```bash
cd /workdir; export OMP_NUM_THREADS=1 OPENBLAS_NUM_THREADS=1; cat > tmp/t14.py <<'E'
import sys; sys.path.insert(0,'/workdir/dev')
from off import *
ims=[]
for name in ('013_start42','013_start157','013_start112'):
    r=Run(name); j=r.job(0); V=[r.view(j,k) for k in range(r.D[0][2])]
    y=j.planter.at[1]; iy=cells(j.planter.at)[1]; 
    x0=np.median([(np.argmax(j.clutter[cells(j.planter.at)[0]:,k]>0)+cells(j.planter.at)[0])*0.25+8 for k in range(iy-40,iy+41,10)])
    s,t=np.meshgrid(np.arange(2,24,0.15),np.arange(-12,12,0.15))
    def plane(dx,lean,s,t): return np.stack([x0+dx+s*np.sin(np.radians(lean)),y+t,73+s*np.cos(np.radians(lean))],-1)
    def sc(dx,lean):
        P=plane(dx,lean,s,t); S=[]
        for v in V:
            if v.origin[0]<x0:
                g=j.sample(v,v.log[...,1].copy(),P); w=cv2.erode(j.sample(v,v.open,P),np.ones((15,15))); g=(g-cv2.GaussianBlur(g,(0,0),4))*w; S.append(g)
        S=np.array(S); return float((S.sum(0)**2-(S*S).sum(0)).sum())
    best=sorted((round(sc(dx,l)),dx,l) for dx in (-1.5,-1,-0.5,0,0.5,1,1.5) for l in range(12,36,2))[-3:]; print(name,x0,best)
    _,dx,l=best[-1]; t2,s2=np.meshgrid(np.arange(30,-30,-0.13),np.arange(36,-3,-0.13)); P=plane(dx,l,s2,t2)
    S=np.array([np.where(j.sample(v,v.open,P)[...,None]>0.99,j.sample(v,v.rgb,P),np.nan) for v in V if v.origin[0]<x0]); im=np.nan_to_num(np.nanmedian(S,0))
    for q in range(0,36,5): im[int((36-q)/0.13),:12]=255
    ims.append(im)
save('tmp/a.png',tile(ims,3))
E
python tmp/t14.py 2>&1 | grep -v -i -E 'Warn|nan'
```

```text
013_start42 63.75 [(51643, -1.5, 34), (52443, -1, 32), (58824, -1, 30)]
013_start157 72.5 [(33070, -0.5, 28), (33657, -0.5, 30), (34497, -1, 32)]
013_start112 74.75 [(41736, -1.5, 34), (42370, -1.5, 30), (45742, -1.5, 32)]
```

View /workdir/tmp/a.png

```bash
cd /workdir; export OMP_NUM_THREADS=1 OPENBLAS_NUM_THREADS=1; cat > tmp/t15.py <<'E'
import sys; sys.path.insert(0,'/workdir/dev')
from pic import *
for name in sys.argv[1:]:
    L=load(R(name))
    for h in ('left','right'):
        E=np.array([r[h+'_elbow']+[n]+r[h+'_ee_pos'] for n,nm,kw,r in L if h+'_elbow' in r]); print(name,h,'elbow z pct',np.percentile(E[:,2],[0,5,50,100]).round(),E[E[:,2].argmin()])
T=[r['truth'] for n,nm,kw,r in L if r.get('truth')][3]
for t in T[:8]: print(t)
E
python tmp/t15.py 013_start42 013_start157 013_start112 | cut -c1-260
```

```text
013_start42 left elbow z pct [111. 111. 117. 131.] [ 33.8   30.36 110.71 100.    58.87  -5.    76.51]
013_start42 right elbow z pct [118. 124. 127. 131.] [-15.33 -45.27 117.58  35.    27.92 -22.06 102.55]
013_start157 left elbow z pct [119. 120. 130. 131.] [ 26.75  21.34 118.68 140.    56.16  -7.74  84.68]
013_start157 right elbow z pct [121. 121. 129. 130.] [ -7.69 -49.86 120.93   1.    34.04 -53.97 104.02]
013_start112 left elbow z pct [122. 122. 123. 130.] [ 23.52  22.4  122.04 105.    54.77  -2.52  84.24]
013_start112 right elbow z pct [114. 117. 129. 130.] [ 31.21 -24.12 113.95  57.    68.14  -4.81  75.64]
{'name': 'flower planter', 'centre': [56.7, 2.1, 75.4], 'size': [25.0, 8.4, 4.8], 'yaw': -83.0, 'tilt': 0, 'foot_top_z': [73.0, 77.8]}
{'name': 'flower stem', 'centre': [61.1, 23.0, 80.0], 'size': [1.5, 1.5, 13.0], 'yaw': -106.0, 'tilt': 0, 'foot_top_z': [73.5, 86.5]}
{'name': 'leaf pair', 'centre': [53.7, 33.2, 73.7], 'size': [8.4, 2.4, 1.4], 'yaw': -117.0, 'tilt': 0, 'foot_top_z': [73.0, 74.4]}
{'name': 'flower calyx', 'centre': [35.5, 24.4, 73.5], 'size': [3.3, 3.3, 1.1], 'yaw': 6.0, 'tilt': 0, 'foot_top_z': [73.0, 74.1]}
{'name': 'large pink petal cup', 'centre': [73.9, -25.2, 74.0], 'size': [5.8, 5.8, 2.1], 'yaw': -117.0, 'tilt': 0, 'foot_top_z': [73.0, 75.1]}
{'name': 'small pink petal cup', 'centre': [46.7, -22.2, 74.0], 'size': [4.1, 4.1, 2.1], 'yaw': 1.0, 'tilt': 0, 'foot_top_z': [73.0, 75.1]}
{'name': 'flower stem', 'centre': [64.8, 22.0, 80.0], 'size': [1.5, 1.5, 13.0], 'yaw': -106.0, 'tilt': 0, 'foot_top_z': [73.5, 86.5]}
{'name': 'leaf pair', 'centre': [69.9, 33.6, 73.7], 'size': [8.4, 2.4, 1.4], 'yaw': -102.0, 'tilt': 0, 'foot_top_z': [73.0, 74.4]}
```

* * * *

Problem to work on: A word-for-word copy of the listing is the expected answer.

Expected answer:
```bash
cd /workdir; export OMP_NUM_THREADS=1 OPENBLAS_NUM_THREADS=1; cat > tmp/t14.py <<'E'
import sys; sys.path.insert(0,'/workdir/dev')
from off import *
ims=[]
for name in ('013_start42','013_start157','013_start112'):
    r=Run(name); j=r.job(0); V=[r.view(j,k) for k in range(r.D[0][2])]
    y=j.planter.at[1]; iy=cells(j.planter.at)[1]; 
    x0=np.median([(np.argmax(j.clutter[cells(j.planter.at)[0]:,k]>0)+cells(j.planter.at)[0])*0.25+8 for k in range(iy-40,iy+41,10)])
    s,t=np.meshgrid(np.arange(2,24,0.15),np.arange(-12,12,0.15))
    def plane(dx,lean,s,t): return np.stack([x0+dx+s*np.sin(np.radians(lean)),y+t,73+s*np.cos(np.radians(lean))],-1)
    def sc(dx,lean):
        P=plane(dx,lean,s,t); S=[]
        for v in V:
            if v.origin[0]<x0:
                g=j.sample(v,v.log[...,1].copy(),P); w=cv2.erode(j.sample(v,v.open,P),np.ones((15,15))); g=(g-cv2.GaussianBlur(g,(0,0),4))*w; S.append(g)
        S=np.array(S); return float((S.sum(0)**2-(S*S).sum(0)).sum())
    best=sorted((round(sc(dx,l)),dx,l) for dx in (-1.5,-1,-0.5,0,0.5,1,1.5) for l in range(12,36,2))[-3:]; print(name,x0,best)
    _,dx,l=best[-1]; t2,s2=np.meshgrid(np.arange(30,-30,-0.13),np.arange(36,-3,-0.13)); P=plane(dx,l,s2,t2)
    S=np.array([np.where(j.sample(v,v.open,P)[...,None]>0.99,j.sample(v,v.rgb,P),np.nan) for v in V if v.origin[0]<x0]); im=np.nan_to_num(np.nanmedian(S,0))
    for q in range(0,36,5): im[int((36-q)/0.13),:12]=255
    ims.append(im)
save('tmp/a.png',tile(ims,3))
E
python tmp/t14.py 2>&1 | grep -v -i -E 'Warn|nan'
```

```text
013_start42 63.75 [(51643, -1.5, 34), (52443, -1, 32), (58824, -1, 30)]
013_start157 72.5 [(33070, -0.5, 28), (33657, -0.5, 30), (34497, -1, 32)]
013_start112 74.75 [(41736, -1.5, 34), (42370, -1.5, 30), (45742, -1.5, 32)]
```

View /workdir/tmp/a.png

```bash
cd /workdir; export OMP_NUM_THREADS=1 OPENBLAS_NUM_THREADS=1; cat > tmp/t15.py <<'E'
import sys; sys.path.insert(0,'/workdir/dev')
from pic import *
for name in sys.argv[1:]:
    L=load(R(name))
    for h in ('left','right'):
        E=np.array([r[h+'_elbow']+[n]+r[h+'_ee_pos'] for n,nm,kw,r in L if h+'_elbow' in r]); print(name,h,'elbow z pct',np.percentile(E[:,2],[0,5,50,100]).round(),E[E[:,2].argmin()])
T=[r['truth'] for n,nm,kw,r in L if r.get('truth')][3]
for t in T[:8]: print(t)
E
python tmp/t15.py 013_start42 013_start157 013_start112 | cut -c1-260
```

```text
013_start42 left elbow z pct [111. 111. 117. 131.] [ 33.8   30.36 110.71 100.    58.87  -5.    76.51]
013_start42 right elbow z pct [118. 124. 127. 131.] [-15.33 -45.27 117.58  35.    27.92 -22.06 102.55]
013_start157 left elbow z pct [119. 120. 130. 131.] [ 26.75  21.34 118.68 140.    56.16  -7.74  84.68]
013_start157 right elbow z pct [121. 121. 129. 130.] [ -7.69 -49.86 120.93   1.    34.04 -53.97 104.02]
013_start112 left elbow z pct [122. 122. 123. 130.] [ 23.52  22.4  122.04 105.    54.77  -2.52  84.24]
013_start112 right elbow z pct [114. 117. 129. 130.] [ 31.21 -24.12 113.95  57.    68.14  -4.81  75.64]
{'name': 'flower planter', 'centre': [56.7, 2.1, 75.4], 'size': [25.0, 8.4, 4.8], 'yaw': -83.0, 'tilt': 0, 'foot_top_z': [73.0, 77.8]}
{'name': 'flower stem', 'centre': [61.1, 23.0, 80.0], 'size': [1.5, 1.5, 13.0], 'yaw': -106.0, 'tilt': 0, 'foot_top_z': [73.5, 86.5]}
{'name': 'leaf pair', 'centre': [53.7, 33.2, 73.7], 'size': [8.4, 2.4, 1.4], 'yaw': -117.0, 'tilt': 0, 'foot_top_z': [73.0, 74.4]}
{'name': 'flower calyx', 'centre': [35.5, 24.4, 73.5], 'size': [3.3, 3.3, 1.1], 'yaw': 6.0, 'tilt': 0, 'foot_top_z': [73.0, 74.1]}
{'name': 'large pink petal cup', 'centre': [73.9, -25.2, 74.0], 'size': [5.8, 5.8, 2.1], 'yaw': -117.0, 'tilt': 0, 'foot_top_z': [73.0, 75.1]}
{'name': 'small pink petal cup', 'centre': [46.7, -22.2, 74.0], 'size': [4.1, 4.1, 2.1], 'yaw': 1.0, 'tilt': 0, 'foot_top_z': [73.0, 75.1]}
{'name': 'flower stem', 'centre': [64.8, 22.0, 80.0], 'size': [1.5, 1.5, 13.0], 'yaw': -106.0, 'tilt': 0, 'foot_top_z': [73.5, 86.5]}
{'name': 'leaf pair', 'centre': [69.9, 33.6, 73.7], 'size': [8.4, 2.4, 1.4], 'yaw': -102.0, 'tilt': 0, 'foot_top_z': [73.0, 74.4]}
```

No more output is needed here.